Finally, you both stand to the side as the kids prepare your drinks, with you occasionally checking your watch considering you have to grab an uber to your producer's house for a quick meeting. You were close, practically growing up together since you went to the same university. Being late would cause problems though, and you tap your foot a little, wondering how hard it is to make a simple oolong tea. “Order 55 and 56!” You both step forward as always, reaching for your drinks until you realise this doesnt look like your oolong tea at all. Peeking at the label, you realise you had accidentally take his, hence ‘Simon’ written on the side.
”Think I took yours Simon.” You’ve got a little bit of a cheeky note to your voice since discovering this information about him, making him roll his eyes.
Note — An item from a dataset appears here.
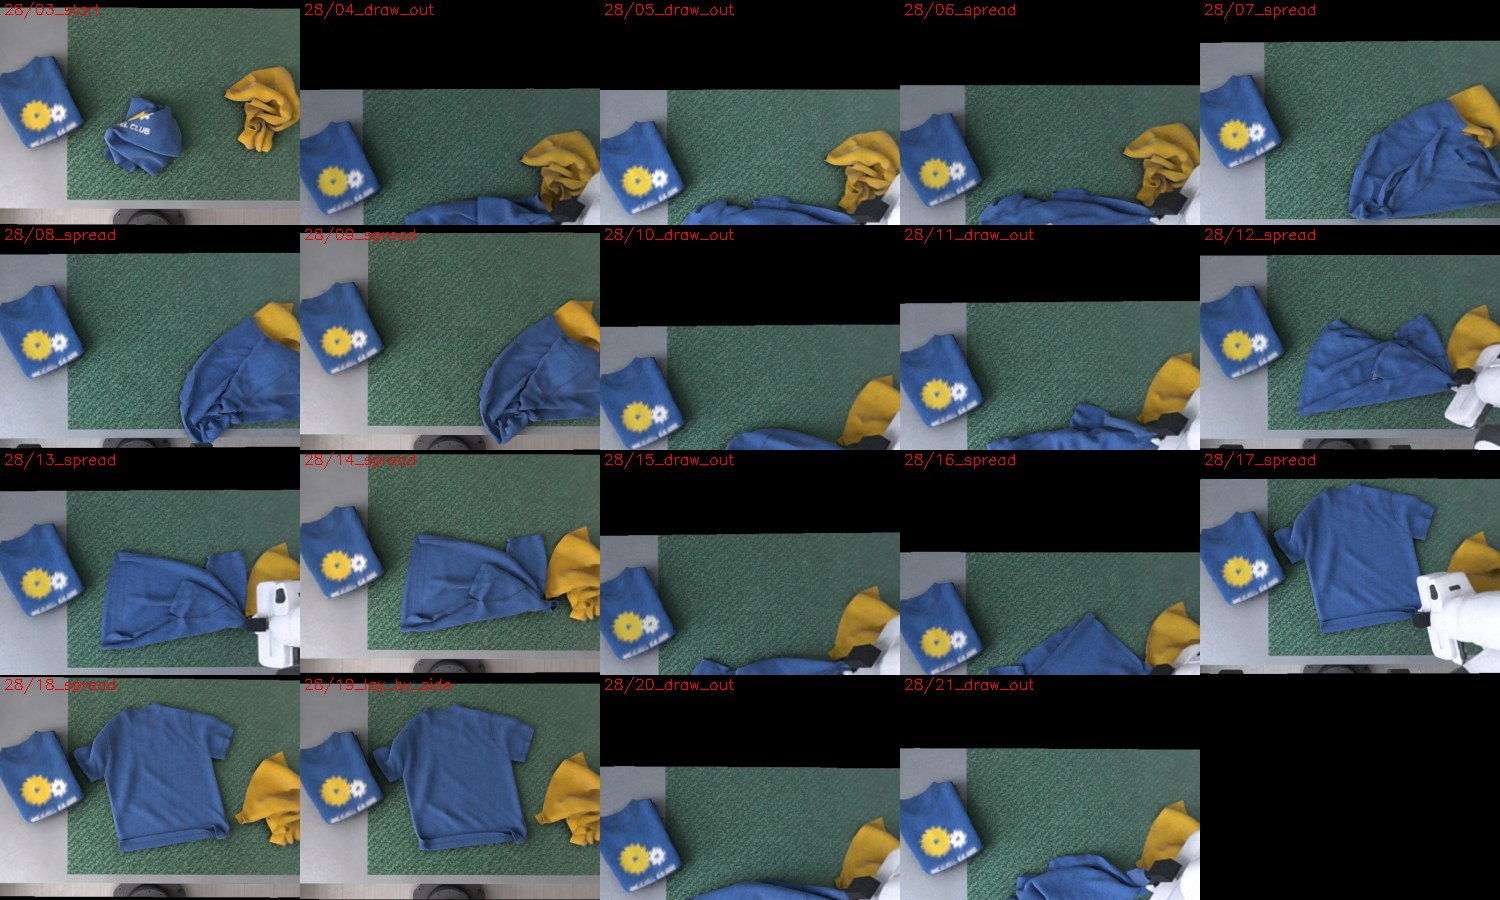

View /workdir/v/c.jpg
He hands the cup over to you and reaches for his out of your hands. That’s when your brows furrow, realising why you even picked up the wrong one in the first place.
”Hey— this isnt even your drink. It’s a latte.” You hold it up to him and he peeks through the lid, eyes narrowing beneath his balaclava but settling again. “It’s fine—“
”No it’s not.”
Before he can try and stop you, you’ve already walked up to the counter and facing the lazy teenager there who had been mid-call with her friend. “He asked for a black coffee, not this.” You narrow your eyes at her, annoyed by her clear incompetence especially as she didnt seem to care at all that she was supposed to be working. “It’s just a bit of milk; he wont die.” She shrugs, only making you all the more annoyed as you pull down your mask. “Make a new one, now. Do you even know how many people would beg for a job of yours?”
The teenager is more shook by the fact you’re the jazz singer that she’s been a die hard fan of for the past year and she just embarrassed herself in front of you by acting like an idiot. “I- i’m so sorry! I’ll make it now!” She scurries off to make it, and you feel the presence of the soldier behind you again, glancing down at you.
“Didnt know you had a pretty face hiding beneath all tha’ ” He hums, noticing how your cheeks flush just a tad before you pull the mask back up.“Thanks, you didn't have to.”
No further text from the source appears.